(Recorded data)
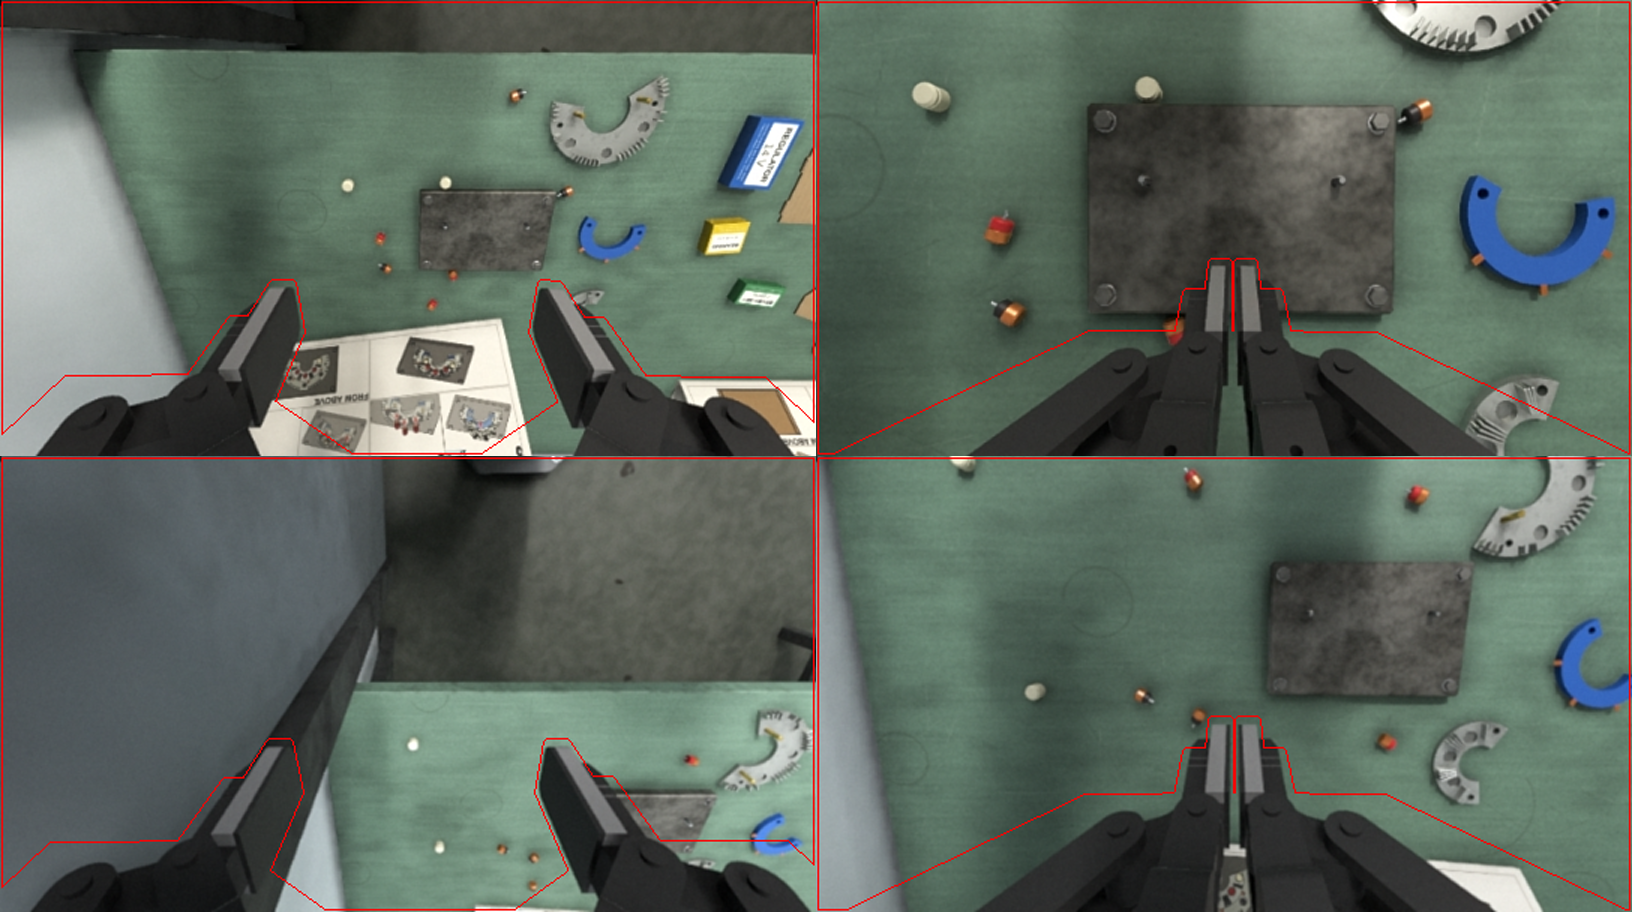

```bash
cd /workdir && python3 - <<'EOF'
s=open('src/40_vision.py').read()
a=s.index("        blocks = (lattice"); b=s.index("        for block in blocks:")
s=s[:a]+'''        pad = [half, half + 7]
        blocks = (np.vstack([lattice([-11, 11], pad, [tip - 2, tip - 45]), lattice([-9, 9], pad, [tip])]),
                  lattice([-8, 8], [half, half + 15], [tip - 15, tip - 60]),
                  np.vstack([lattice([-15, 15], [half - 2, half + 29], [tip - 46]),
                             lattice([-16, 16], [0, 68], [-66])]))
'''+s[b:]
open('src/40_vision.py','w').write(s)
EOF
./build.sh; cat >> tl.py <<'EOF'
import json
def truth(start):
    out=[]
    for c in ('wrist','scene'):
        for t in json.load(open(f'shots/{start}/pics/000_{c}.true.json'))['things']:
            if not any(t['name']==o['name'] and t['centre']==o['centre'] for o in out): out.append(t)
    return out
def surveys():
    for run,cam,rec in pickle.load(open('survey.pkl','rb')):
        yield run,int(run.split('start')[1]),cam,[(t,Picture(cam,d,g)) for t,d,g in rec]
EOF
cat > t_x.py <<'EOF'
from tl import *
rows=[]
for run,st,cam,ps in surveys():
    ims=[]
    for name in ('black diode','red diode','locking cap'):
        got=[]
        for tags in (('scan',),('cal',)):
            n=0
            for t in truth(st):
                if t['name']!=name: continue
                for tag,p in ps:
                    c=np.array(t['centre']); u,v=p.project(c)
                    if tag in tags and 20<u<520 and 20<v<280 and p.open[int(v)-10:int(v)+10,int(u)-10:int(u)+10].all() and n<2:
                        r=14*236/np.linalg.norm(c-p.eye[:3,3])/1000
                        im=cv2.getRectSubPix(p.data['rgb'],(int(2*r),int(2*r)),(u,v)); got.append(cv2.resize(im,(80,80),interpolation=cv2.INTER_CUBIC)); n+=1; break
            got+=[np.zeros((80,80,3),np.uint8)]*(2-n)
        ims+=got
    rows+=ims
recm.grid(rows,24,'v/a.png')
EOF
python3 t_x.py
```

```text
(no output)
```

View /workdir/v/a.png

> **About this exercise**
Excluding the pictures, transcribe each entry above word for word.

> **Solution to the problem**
```bash
cd /workdir && python3 - <<'EOF'
s=open('src/40_vision.py').read()
a=s.index("        blocks = (lattice"); b=s.index("        for block in blocks:")
s=s[:a]+'''        pad = [half, half + 7]
        blocks = (np.vstack([lattice([-11, 11], pad, [tip - 2, tip - 45]), lattice([-9, 9], pad, [tip])]),
                  lattice([-8, 8], [half, half + 15], [tip - 15, tip - 60]),
                  np.vstack([lattice([-15, 15], [half - 2, half + 29], [tip - 46]),
                             lattice([-16, 16], [0, 68], [-66])]))
'''+s[b:]
open('src/40_vision.py','w').write(s)
EOF
./build.sh; cat >> tl.py <<'EOF'
import json
def truth(start):
    out=[]
    for c in ('wrist','scene'):
        for t in json.load(open(f'shots/{start}/pics/000_{c}.true.json'))['things']:
            if not any(t['name']==o['name'] and t['centre']==o['centre'] for o in out): out.append(t)
    return out
def surveys():
    for run,cam,rec in pickle.load(open('survey.pkl','rb')):
        yield run,int(run.split('start')[1]),cam,[(t,Picture(cam,d,g)) for t,d,g in rec]
EOF
cat > t_x.py <<'EOF'
from tl import *
rows=[]
for run,st,cam,ps in surveys():
    ims=[]
    for name in ('black diode','red diode','locking cap'):
        got=[]
        for tags in (('scan',),('cal',)):
            n=0
            for t in truth(st):
                if t['name']!=name: continue
                for tag,p in ps:
                    c=np.array(t['centre']); u,v=p.project(c)
                    if tag in tags and 20<u<520 and 20<v<280 and p.open[int(v)-10:int(v)+10,int(u)-10:int(u)+10].all() and n<2:
                        r=14*236/np.linalg.norm(c-p.eye[:3,3])/1000
                        im=cv2.getRectSubPix(p.data['rgb'],(int(2*r),int(2*r)),(u,v)); got.append(cv2.resize(im,(80,80),interpolation=cv2.INTER_CUBIC)); n+=1; break
            got+=[np.zeros((80,80,3),np.uint8)]*(2-n)
        ims+=got
    rows+=ims
recm.grid(rows,24,'v/a.png')
EOF
python3 t_x.py
```

```text
(no output)
```

View /workdir/v/a.png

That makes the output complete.